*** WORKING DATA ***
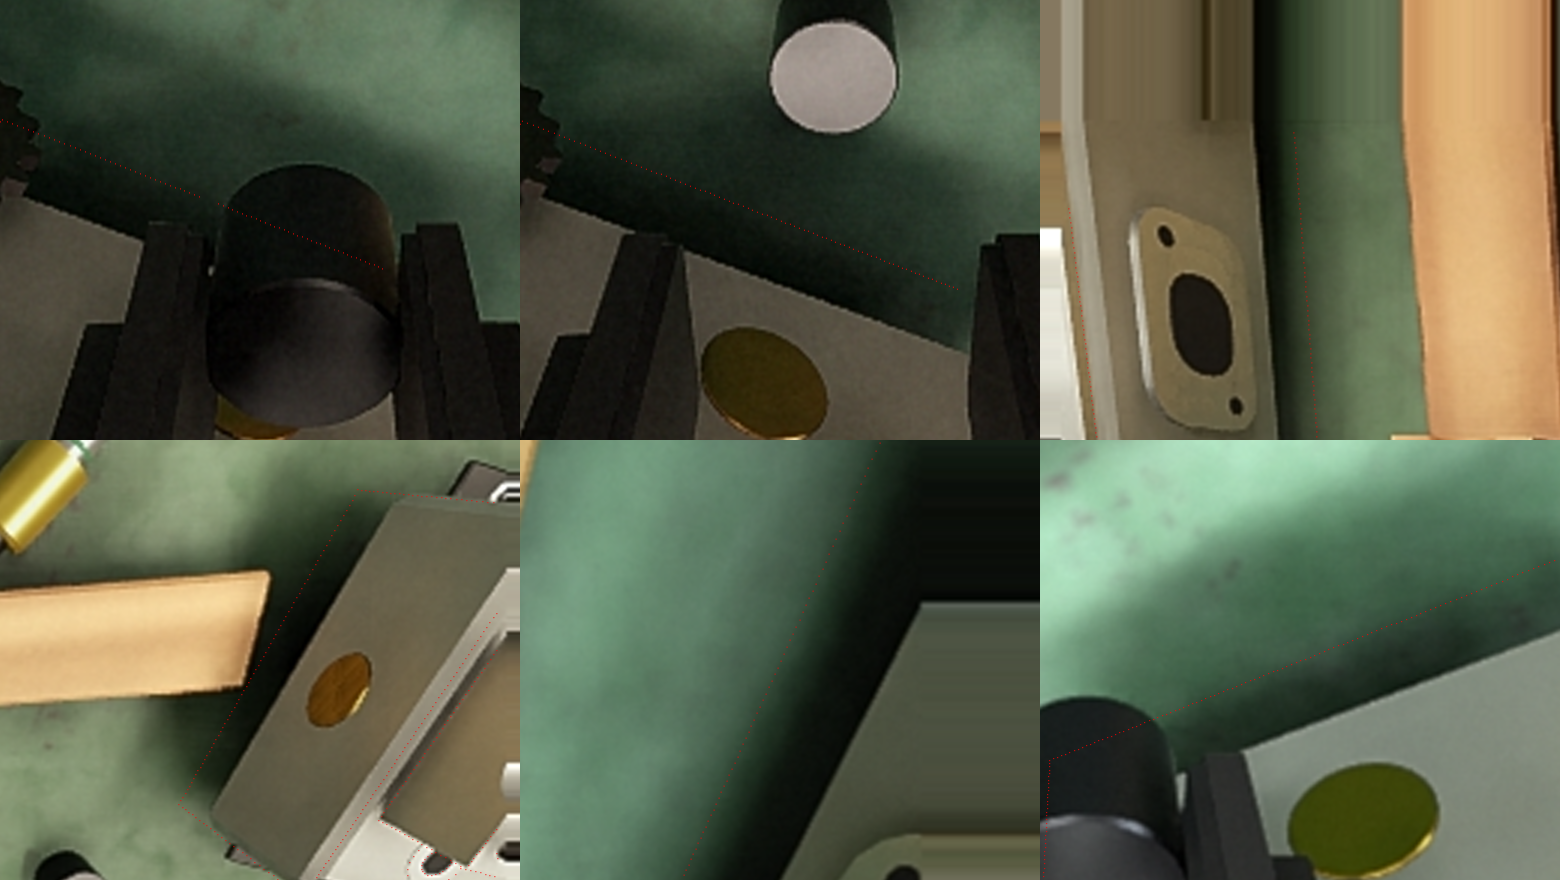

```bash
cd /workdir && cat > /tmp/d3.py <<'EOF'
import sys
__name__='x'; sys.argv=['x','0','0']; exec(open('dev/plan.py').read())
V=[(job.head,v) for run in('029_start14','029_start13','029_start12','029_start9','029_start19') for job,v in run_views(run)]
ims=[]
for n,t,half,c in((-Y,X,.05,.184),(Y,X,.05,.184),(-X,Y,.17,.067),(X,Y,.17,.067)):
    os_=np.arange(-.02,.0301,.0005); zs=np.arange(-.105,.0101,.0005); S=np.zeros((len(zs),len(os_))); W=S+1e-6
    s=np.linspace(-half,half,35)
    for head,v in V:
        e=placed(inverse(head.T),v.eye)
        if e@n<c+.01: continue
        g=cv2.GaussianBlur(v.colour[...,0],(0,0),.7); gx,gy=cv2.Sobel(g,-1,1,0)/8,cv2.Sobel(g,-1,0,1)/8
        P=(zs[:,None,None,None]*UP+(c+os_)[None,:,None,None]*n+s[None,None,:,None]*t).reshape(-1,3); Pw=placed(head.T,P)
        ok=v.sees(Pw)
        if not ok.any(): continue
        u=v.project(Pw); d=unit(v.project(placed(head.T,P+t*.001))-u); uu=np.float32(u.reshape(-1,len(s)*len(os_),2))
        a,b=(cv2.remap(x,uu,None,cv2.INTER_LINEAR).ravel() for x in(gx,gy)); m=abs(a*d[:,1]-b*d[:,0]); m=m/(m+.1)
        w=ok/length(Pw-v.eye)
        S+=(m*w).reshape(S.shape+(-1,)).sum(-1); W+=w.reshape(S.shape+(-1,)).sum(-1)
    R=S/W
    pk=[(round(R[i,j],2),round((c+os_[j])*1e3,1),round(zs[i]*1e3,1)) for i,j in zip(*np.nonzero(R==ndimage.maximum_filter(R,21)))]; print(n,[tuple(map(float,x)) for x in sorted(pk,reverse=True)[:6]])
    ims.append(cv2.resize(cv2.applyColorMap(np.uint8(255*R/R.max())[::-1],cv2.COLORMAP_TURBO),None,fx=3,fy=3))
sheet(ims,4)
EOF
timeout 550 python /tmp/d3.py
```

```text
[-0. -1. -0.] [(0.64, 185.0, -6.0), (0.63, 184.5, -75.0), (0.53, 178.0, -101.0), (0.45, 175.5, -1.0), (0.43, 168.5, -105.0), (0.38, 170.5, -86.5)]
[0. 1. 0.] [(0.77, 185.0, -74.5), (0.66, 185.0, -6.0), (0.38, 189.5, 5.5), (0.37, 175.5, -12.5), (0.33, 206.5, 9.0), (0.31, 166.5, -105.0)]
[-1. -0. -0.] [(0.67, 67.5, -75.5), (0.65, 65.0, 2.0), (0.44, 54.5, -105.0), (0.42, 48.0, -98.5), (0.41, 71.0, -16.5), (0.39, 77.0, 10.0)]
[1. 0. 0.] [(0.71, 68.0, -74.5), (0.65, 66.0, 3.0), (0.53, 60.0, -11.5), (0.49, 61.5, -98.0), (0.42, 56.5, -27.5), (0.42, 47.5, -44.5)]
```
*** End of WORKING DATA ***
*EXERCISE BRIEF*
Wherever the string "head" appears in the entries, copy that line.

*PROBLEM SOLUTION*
V=[(job.head,v) for run in('029_start14','029_start13','029_start12','029_start9','029_start19') for job,v in run_views(run)]
    for head,v in V:
        e=placed(inverse(head.T),v.eye)
        P=(zs[:,None,None,None]*UP+(c+os_)[None,:,None,None]*n+s[None,None,:,None]*t).reshape(-1,3); Pw=placed(head.T,P)
        u=v.project(Pw); d=unit(v.project(placed(head.T,P+t*.001))-u); uu=np.float32(u.reshape(-1,len(s)*len(os_),2))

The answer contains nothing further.